Death is present today, as I hang up the phone and begin writing out a packing list. It's present as I mull over in my brain the catalog of facts and as I mindlessly wipe the tears streaming from my eyes. It's present as I think about how unfair the world is, how much my heart aches, or how hard this trip will be.
In a few days time, I'll find myself on a plane, traveling from the midwest to Orlando, Florida. I'll check into a hotel, where I'll spend most of my waking hour, but my heart won't be in my body. It'll be a short distance away, in the home of a close friend, as she settles into this new reality of hospice care. I'll spend maybe an hour or two each day with her if I'm lucky, but that's all her stamina will allow, and she'll apologize when she dozes off from exhaustion or when she cries out in pain.
Together, across the country, we've navigated this life of her Stage 4 Metastatic Breast Cancer for the last four and a half years. She's fought relentlessly, giving every option careful consideration, weighing every pro and con, trying new treatment options time and time again after each one failed.

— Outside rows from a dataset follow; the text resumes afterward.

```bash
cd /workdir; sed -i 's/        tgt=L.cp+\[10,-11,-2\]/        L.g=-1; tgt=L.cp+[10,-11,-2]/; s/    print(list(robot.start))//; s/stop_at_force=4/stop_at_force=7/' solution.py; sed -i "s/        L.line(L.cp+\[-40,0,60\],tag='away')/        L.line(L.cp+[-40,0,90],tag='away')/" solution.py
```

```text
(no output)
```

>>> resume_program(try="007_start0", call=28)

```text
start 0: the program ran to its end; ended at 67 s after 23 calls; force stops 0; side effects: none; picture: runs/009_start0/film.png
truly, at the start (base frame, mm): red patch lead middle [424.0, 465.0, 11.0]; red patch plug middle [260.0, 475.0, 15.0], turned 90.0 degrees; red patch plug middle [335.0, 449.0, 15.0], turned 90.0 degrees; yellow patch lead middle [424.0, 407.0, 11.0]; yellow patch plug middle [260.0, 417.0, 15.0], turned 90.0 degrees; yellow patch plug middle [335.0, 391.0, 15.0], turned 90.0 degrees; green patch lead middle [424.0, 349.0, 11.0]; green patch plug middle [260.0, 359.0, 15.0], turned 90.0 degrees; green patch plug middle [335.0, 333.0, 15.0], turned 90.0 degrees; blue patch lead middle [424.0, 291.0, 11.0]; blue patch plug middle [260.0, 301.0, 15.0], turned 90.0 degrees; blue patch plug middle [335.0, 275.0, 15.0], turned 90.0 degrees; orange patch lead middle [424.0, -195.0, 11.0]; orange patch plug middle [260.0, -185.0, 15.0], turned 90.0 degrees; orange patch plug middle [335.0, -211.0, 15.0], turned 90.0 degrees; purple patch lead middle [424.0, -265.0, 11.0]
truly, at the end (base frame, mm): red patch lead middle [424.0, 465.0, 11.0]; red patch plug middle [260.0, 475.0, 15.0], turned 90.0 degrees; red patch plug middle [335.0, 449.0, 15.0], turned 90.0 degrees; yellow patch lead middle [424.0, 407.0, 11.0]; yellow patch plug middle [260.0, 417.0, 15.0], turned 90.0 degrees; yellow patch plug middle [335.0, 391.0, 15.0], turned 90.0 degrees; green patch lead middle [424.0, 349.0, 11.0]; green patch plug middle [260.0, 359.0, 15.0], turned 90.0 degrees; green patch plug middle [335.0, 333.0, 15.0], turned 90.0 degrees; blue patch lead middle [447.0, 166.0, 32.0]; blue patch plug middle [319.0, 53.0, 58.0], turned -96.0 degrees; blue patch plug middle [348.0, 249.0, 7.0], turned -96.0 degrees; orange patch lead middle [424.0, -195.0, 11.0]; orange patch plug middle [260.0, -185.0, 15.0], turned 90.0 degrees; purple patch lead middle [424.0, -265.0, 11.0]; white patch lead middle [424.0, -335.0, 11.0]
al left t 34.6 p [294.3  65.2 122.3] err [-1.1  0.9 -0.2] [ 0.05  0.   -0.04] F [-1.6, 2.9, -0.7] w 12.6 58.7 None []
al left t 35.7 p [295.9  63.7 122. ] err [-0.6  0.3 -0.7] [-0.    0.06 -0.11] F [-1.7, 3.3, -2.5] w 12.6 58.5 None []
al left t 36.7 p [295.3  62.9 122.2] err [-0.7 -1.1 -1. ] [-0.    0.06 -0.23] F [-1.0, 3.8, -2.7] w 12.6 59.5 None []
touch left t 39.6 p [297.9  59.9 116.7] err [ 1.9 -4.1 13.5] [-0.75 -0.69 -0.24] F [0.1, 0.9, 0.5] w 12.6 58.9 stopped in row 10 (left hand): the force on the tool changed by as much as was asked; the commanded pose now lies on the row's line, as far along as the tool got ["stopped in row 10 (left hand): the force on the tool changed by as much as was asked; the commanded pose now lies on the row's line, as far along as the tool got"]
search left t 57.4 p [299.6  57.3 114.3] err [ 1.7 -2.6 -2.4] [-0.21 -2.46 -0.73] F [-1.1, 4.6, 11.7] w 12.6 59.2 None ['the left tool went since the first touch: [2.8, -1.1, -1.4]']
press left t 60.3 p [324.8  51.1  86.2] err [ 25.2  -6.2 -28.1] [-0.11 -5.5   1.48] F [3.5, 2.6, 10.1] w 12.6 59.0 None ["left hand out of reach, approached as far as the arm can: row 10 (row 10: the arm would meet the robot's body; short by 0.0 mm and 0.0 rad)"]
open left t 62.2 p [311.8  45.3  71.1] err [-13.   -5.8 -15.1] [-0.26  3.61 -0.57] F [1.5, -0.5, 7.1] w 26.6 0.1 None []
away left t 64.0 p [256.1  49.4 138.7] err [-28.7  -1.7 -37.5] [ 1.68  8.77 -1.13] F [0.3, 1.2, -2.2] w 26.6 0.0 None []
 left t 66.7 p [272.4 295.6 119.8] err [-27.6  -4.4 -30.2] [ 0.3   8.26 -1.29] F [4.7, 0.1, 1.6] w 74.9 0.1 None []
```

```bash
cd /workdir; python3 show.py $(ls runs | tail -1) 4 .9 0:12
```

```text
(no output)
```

We've wept together on the phone, we've sent hundreds of texts back and forth, often my asking simply if we still had time.
I needed to know when time was running out.
When death was waiting on the doorstep.
When to book this very specific plane ticket.
I needed to know when I had to go to say goodbye.
Death is present in every moment of this trip as we do just that. And death has been present every moment since I've returned home, waiting for the phone call that she's gone.
In the interim, death is present in every text message and in every update from her sister. Death is very clearly standing down the block, making its way towards her door, getting ready to barge in with no warning and take the very soul that is so precious to us.
If only we could ask death to leave alone.